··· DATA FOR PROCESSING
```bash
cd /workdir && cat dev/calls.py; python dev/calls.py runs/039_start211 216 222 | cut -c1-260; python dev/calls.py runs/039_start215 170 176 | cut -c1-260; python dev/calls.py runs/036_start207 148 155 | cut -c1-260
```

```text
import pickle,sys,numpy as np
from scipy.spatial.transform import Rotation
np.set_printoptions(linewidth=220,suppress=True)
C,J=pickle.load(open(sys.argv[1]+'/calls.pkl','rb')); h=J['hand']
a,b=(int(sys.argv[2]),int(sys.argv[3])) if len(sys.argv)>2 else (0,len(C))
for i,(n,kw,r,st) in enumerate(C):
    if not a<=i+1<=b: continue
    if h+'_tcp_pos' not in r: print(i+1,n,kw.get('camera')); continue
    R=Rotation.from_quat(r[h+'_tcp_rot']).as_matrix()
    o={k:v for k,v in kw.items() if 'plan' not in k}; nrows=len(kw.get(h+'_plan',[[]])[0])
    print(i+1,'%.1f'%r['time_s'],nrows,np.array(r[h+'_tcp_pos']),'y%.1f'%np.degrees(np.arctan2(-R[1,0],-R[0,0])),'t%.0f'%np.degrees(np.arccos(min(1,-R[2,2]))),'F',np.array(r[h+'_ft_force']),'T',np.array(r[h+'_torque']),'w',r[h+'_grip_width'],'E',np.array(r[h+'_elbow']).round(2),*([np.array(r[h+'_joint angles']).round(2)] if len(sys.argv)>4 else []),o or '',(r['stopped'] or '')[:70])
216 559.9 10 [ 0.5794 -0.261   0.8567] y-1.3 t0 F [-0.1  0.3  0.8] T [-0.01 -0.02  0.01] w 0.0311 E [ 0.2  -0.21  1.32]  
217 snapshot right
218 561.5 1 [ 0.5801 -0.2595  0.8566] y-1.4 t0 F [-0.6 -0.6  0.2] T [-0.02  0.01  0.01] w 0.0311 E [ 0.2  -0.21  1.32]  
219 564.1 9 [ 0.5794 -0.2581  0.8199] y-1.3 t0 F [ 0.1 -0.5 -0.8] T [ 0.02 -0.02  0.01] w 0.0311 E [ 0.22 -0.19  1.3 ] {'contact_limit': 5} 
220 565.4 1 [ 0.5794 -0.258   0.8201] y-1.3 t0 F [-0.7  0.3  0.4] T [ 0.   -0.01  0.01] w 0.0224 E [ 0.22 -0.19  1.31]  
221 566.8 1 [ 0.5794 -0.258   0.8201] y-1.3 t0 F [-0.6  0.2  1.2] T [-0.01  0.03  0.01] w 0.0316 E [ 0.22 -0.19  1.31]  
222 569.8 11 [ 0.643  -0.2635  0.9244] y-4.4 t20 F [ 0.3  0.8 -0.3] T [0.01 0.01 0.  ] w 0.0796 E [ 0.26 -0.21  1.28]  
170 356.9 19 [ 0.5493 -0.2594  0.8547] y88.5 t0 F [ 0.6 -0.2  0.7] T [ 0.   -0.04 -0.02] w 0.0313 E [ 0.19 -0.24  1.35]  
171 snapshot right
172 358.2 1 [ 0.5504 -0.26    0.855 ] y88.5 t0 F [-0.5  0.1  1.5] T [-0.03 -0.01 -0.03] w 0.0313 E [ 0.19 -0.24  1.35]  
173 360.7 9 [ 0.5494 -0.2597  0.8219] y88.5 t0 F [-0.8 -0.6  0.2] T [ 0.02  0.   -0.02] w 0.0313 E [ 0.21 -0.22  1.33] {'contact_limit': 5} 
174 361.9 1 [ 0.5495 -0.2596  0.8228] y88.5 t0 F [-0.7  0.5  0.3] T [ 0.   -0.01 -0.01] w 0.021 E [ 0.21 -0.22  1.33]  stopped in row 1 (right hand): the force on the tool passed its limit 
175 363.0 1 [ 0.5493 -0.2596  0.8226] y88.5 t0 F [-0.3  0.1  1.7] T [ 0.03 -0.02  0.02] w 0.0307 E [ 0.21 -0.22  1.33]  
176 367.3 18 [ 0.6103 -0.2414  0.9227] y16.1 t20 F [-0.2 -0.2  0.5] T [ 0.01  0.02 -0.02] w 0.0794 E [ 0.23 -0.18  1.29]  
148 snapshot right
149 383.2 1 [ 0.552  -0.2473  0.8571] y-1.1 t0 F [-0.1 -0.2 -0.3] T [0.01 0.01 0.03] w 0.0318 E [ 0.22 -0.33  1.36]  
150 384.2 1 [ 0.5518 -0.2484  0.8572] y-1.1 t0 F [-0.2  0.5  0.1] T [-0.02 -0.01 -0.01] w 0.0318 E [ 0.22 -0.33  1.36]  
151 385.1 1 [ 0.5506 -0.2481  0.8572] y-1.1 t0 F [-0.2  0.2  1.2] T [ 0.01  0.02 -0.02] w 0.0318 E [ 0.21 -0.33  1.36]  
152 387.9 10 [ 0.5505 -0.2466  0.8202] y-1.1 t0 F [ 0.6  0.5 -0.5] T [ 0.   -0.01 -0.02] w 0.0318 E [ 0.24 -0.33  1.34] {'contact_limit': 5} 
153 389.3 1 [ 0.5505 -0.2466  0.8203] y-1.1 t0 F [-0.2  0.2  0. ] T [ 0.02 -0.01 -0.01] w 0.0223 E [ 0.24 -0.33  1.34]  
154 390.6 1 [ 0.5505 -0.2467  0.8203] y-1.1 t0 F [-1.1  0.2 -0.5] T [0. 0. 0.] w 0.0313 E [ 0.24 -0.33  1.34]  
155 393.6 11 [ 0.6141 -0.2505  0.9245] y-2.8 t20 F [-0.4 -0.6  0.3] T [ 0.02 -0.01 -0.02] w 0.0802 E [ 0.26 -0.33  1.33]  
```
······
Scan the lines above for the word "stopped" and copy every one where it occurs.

    print(i+1,'%.1f'%r['time_s'],nrows,np.array(r[h+'_tcp_pos']),'y%.1f'%np.degrees(np.arctan2(-R[1,0],-R[0,0])),'t%.0f'%np.degrees(np.arccos(min(1,-R[2,2]))),'F',np.array(r[h+'_ft_force']),'T',np.array(r[h+'_torque']),'w',r[h+'_grip_width'],'E',np.array(r[h+'_elbow']).round(2),*([np.array(r[h+'_joint angles']).round(2)] if len(sys.argv)>4 else []),o or '',(r['stopped'] or '')[:70])
174 361.9 1 [ 0.5495 -0.2596  0.8228] y88.5 t0 F [-0.7  0.5  0.3] T [ 0.   -0.01 -0.01] w 0.021 E [ 0.21 -0.22  1.33]  stopped in row 1 (right hand): the force on the tool passed its limit 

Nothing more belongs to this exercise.